Dia baru saja pulang sekolah. Masih mengenakan tas ransel di bahunya. Dia pasti masuk rumah lewat jalan lorong sebelah kiri.
“Makan, Keysia?” aku menawarkan dengan satu anggukan kepala. Gadis itu melangkah mendekat padaku.
“Takut gemuk,” ujarnya sambil memperhatikan piring nasiku yang menggunung.
“Gak papa gemuk juga. Banyak yang ngagumin ini lahh,” ledekku sambil mengunyah.
“Lo suka ngintip sosial media gue, yah?” Keysia menatap padaku. Tenggorokanku langsung tersendak mendengar perkataannya.
“Hehehe ... iya.” Aku mengambil gelas berisi air putih dan langsung meminum.
“Hmmm, gue juga pernah lihat wall Facebook lo kok, Duljana,” serunya.
“Hah! Yang bener? Sungguh?”
“Iya.” Dia tersenyum. “Lo malu yaa, mau add friend gue? Ngapain malu sih?” seraya melangkah menuju ke dalam rumah.
Sial. Gumamku dalam hati karena merasa tidak pernah menang saat berhadapan dengannya, meski hanya sebuah percakapan. Dia selalu tahu tentangku, dan aku selalu ditembak mati olehnya dengan pernyataan-pernyataannya. Mungkin inilah yang dimaksud Frida, bahwa Keysia selalu dijauhi teman-temannya karena seringkali memberi kritik pada orang lain.
Selesai makan, saat aku sedang duduk santai di teras belakang rumah, Ibu Rika menghampiriku dan memberitahu, bahwa sebentar lagi kita akan segera berangkat.
Aku lantas meminta izin padanya untuk pulang sebentar, guna mengambil pakaian ganti, sekaligus berpamitan dengan ibu.
Sampai di rumah, aku melihat ibu sedang berada di kamarnya.
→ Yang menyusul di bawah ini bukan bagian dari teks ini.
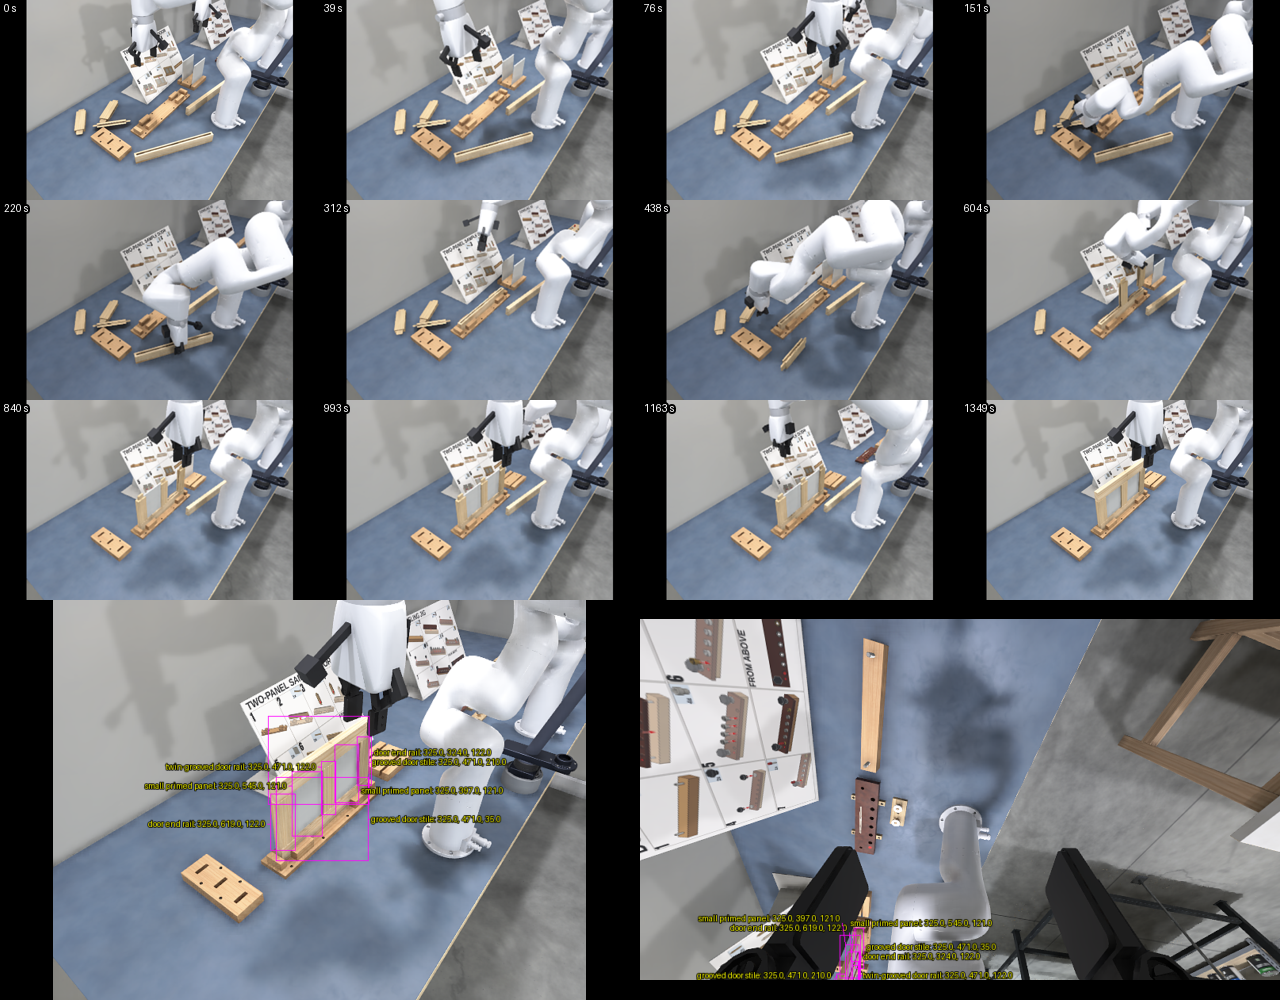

Beliau duduk di pinggir tempat tidur dengan posisi badan berada di balik pintu lemari pakaian yang terbuka lebar. Aku tidak mengetahui apakah beliau sedang membereskan isi lemari, atau baru saja memasukkan sesuatu.
“Bu. Duljana mau berangkat yaa,” ucapku sambil berdiri di depan pintu kamar yang terbuka.
“Iya. Itu pakaian kamu udah ibu kemas di dalam tas,” jawabnya, agak panik dan terasa menyembunyikan sesuatu.
“Iya, Bu,” aku pun menghampirinya yang sedang menutup pintu lemari, lalu memintanya untuk mengulurkan tangan.
“Bu ... Duljana mohon doa restu yaa,” pintaku seraya menyium punggung tangannya.
“Iya, Dul. Baik-baik yaa, di mana aja kamu berada,” nada suara ibu amat ceria menyambut pintaku. Aku langsung menatap wajahnya.
“Ya udah, Bu, Assalammualaikum,” ucapku, berbalik badan dan melangkah keluar.
“Waalaikumsalam,” jawab Ibu, begitu rida akan kepergianku.
Setelah itu aku langsung kembali ke rumah Keysia. Sekitar satu jam kemudian, kami berlima berangkat menuju vila keluarga di daerah Lembang, Bandung.